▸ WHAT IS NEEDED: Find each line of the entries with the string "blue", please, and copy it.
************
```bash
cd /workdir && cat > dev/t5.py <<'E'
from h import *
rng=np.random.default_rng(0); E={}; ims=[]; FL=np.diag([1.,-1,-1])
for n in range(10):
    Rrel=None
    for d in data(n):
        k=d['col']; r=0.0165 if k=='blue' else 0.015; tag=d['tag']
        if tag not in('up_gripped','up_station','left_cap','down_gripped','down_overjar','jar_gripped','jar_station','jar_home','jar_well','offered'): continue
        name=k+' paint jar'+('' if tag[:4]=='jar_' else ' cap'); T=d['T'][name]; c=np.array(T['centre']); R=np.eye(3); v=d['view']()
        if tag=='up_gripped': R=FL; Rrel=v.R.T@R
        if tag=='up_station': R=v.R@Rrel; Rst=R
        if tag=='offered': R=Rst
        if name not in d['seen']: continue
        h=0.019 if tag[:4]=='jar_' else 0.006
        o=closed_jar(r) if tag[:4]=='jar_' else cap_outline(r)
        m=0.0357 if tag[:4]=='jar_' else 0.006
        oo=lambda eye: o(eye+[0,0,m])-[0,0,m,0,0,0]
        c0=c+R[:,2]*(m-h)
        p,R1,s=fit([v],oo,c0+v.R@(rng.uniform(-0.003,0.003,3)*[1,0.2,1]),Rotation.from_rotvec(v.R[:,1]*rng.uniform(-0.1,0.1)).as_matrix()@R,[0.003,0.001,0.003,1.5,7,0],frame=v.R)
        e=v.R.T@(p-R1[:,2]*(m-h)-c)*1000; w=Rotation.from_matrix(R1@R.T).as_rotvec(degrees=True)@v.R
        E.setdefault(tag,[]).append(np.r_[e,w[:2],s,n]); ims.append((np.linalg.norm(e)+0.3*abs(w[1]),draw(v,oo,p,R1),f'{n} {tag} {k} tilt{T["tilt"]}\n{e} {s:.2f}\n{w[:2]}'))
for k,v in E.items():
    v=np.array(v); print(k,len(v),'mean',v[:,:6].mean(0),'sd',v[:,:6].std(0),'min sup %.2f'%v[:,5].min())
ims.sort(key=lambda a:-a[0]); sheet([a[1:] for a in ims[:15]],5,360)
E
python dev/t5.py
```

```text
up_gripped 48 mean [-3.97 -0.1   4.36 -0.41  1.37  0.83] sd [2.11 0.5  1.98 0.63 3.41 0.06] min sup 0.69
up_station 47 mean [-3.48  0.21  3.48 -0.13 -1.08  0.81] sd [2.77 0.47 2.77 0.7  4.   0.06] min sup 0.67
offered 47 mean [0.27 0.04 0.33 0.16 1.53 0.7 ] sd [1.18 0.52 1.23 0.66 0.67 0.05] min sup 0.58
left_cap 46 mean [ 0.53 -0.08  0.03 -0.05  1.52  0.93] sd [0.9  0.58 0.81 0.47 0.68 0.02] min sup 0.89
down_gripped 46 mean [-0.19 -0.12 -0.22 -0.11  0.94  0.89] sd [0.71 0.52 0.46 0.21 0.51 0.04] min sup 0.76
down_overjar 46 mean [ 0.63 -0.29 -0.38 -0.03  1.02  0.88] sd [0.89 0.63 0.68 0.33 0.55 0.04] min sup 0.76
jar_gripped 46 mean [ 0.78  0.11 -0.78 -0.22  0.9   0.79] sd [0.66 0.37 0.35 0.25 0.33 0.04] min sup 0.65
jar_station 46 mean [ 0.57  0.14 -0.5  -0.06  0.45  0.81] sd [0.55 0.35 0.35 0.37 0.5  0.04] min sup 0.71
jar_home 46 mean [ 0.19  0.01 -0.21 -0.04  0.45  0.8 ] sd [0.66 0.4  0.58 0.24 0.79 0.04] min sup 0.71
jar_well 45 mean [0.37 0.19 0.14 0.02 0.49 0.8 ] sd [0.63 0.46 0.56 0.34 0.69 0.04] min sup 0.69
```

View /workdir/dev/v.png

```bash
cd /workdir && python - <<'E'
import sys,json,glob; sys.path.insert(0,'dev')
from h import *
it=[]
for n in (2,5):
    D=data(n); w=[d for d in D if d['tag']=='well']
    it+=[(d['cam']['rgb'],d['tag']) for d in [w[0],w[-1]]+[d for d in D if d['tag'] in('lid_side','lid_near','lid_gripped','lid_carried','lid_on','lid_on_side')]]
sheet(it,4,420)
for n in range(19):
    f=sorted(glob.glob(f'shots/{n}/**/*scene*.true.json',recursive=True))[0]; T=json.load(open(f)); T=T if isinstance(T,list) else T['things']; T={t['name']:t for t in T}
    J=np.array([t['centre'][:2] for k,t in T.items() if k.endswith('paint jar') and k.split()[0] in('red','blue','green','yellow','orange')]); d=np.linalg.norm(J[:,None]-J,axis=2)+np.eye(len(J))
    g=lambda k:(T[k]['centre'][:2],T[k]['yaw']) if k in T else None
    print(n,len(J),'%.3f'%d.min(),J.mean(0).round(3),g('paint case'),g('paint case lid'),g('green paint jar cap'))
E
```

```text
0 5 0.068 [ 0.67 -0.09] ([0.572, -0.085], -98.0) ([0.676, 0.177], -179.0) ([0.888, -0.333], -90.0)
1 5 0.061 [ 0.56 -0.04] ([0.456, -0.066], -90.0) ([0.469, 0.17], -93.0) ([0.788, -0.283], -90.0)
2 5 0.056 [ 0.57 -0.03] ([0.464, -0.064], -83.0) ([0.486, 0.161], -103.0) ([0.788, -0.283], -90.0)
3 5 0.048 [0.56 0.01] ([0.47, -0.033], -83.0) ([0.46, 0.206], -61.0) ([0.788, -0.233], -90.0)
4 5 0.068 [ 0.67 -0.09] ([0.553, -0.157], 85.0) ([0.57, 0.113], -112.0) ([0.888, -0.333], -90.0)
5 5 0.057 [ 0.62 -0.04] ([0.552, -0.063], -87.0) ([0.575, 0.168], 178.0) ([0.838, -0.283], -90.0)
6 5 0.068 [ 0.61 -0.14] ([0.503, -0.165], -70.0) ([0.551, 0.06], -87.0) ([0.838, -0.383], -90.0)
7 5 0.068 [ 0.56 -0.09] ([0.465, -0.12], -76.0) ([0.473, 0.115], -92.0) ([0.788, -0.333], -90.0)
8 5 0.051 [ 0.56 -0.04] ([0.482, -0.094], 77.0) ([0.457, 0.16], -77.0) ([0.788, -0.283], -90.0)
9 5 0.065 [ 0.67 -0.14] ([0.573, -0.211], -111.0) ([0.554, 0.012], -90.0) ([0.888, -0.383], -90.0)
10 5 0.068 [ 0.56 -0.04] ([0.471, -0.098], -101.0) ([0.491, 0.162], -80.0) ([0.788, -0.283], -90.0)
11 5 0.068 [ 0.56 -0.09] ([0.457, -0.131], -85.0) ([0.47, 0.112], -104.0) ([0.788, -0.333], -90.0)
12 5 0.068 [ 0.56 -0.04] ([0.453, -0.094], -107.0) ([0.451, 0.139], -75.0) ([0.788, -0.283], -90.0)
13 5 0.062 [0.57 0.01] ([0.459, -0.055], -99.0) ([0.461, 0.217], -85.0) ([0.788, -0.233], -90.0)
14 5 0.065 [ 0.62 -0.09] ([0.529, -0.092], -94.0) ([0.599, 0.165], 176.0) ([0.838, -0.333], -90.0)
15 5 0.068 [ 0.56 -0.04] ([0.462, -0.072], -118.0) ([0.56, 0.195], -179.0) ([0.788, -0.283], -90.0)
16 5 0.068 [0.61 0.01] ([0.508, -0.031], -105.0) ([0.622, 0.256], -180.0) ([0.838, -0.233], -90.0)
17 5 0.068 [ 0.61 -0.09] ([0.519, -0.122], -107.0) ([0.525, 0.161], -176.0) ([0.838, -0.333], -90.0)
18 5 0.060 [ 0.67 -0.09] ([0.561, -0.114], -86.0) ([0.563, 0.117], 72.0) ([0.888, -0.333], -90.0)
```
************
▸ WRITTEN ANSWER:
        k=d['col']; r=0.0165 if k=='blue' else 0.015; tag=d['tag']
    J=np.array([t['centre'][:2] for k,t in T.items() if k.endswith('paint jar') and k.split()[0] in('red','blue','green','yellow','orange')]); d=np.linalg.norm(J[:,None]-J,axis=2)+np.eye(len(J))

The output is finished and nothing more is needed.